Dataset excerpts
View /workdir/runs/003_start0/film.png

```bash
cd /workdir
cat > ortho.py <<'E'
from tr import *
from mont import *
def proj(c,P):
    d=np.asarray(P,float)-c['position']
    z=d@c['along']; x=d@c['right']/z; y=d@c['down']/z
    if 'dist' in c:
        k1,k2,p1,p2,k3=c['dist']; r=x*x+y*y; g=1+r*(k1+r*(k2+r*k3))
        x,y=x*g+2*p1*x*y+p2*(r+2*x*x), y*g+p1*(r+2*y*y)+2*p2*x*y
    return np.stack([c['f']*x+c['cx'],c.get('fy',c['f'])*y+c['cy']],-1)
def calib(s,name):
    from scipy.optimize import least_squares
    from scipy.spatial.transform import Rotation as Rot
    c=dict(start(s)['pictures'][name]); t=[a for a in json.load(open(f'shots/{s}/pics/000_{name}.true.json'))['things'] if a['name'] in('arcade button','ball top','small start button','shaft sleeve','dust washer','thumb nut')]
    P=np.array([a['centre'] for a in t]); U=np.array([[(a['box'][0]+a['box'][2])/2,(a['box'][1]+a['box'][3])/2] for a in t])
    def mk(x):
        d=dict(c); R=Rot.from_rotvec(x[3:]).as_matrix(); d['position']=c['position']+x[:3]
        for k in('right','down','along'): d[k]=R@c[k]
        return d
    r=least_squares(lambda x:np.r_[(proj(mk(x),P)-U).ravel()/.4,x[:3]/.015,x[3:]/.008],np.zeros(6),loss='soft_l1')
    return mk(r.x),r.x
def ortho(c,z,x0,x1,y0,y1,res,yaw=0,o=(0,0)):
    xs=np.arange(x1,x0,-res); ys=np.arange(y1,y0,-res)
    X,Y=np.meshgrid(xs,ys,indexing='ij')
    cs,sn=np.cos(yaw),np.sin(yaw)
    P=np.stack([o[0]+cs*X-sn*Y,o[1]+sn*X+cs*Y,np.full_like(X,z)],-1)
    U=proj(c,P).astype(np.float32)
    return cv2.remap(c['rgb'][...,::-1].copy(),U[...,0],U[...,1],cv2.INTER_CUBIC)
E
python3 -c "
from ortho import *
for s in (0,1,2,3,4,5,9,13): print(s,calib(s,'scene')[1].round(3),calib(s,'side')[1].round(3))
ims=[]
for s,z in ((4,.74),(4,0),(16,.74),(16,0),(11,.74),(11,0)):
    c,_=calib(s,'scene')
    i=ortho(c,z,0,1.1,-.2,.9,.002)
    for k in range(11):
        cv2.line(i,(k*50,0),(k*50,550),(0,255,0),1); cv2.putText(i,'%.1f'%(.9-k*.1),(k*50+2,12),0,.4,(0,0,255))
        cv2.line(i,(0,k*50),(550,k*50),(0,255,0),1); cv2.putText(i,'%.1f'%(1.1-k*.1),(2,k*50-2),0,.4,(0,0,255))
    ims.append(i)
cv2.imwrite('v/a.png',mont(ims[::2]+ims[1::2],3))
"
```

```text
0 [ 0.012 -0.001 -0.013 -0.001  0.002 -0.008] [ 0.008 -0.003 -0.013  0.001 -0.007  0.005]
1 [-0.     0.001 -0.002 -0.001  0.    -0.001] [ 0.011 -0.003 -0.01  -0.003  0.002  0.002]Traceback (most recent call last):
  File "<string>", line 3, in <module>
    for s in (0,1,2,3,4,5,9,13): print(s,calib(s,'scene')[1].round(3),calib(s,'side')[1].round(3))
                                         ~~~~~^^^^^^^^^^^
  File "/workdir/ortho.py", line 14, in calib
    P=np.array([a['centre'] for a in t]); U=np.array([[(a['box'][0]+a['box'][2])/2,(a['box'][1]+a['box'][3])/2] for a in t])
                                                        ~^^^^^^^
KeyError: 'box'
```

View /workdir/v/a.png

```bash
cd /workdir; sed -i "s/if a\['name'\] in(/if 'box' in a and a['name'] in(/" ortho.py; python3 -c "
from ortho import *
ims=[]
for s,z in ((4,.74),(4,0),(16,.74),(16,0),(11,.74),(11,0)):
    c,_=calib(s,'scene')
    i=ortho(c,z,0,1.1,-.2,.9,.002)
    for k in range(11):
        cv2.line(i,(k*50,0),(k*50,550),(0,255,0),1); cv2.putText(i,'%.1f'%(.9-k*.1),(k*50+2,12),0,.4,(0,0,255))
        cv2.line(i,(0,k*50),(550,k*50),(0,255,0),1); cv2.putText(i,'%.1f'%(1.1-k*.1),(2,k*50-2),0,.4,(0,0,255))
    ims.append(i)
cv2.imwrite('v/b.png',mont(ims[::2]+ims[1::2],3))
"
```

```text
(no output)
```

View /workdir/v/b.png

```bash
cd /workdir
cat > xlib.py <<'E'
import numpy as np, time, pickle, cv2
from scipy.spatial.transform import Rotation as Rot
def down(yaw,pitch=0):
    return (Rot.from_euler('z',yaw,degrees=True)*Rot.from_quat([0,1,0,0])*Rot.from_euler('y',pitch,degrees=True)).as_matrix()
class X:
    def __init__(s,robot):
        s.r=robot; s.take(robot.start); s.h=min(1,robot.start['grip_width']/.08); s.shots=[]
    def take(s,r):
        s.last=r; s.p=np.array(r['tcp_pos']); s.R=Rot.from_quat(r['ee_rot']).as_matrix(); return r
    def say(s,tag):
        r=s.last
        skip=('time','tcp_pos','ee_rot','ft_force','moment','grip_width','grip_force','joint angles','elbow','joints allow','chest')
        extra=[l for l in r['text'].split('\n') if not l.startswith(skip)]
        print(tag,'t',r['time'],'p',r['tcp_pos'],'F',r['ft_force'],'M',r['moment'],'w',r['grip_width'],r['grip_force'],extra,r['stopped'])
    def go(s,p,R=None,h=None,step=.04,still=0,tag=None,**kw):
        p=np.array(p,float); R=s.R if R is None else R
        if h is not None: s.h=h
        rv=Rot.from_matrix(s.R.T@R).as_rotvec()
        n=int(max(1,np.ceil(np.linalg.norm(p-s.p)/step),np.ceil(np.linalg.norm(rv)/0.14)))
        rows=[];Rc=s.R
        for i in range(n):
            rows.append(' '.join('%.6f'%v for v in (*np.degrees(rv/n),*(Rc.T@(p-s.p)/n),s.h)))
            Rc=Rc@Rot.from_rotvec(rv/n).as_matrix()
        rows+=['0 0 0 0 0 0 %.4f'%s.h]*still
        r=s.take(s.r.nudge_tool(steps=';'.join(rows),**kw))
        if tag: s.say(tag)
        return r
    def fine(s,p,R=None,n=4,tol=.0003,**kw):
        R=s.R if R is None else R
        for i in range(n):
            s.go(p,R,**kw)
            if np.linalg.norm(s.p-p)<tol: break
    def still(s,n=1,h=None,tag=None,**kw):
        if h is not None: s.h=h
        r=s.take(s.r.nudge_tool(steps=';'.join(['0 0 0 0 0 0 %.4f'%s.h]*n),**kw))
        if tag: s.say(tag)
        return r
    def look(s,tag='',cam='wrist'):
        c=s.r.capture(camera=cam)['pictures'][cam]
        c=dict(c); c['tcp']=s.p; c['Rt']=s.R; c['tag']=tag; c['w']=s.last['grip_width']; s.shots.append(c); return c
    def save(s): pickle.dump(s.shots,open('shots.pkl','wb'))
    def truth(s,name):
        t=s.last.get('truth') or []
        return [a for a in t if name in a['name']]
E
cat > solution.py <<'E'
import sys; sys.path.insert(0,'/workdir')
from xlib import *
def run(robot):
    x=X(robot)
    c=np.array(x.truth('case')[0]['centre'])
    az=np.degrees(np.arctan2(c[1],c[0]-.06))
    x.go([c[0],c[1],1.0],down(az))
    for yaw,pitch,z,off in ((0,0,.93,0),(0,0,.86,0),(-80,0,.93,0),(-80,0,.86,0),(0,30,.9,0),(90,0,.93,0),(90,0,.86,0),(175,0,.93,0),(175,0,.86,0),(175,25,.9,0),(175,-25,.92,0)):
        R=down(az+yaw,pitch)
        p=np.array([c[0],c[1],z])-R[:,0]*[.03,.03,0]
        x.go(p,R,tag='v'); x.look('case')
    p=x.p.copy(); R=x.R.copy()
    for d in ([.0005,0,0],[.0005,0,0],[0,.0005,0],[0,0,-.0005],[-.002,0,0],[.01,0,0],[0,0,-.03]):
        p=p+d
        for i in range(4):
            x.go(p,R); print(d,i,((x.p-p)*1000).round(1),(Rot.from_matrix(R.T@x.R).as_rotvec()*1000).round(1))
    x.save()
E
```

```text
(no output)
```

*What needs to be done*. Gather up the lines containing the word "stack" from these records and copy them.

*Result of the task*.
    return np.stack([c['f']*x+c['cx'],c.get('fy',c['f'])*y+c['cy']],-1)
    P=np.stack([o[0]+cs*X-sn*Y,o[1]+sn*X+cs*Y,np.full_like(X,z)],-1)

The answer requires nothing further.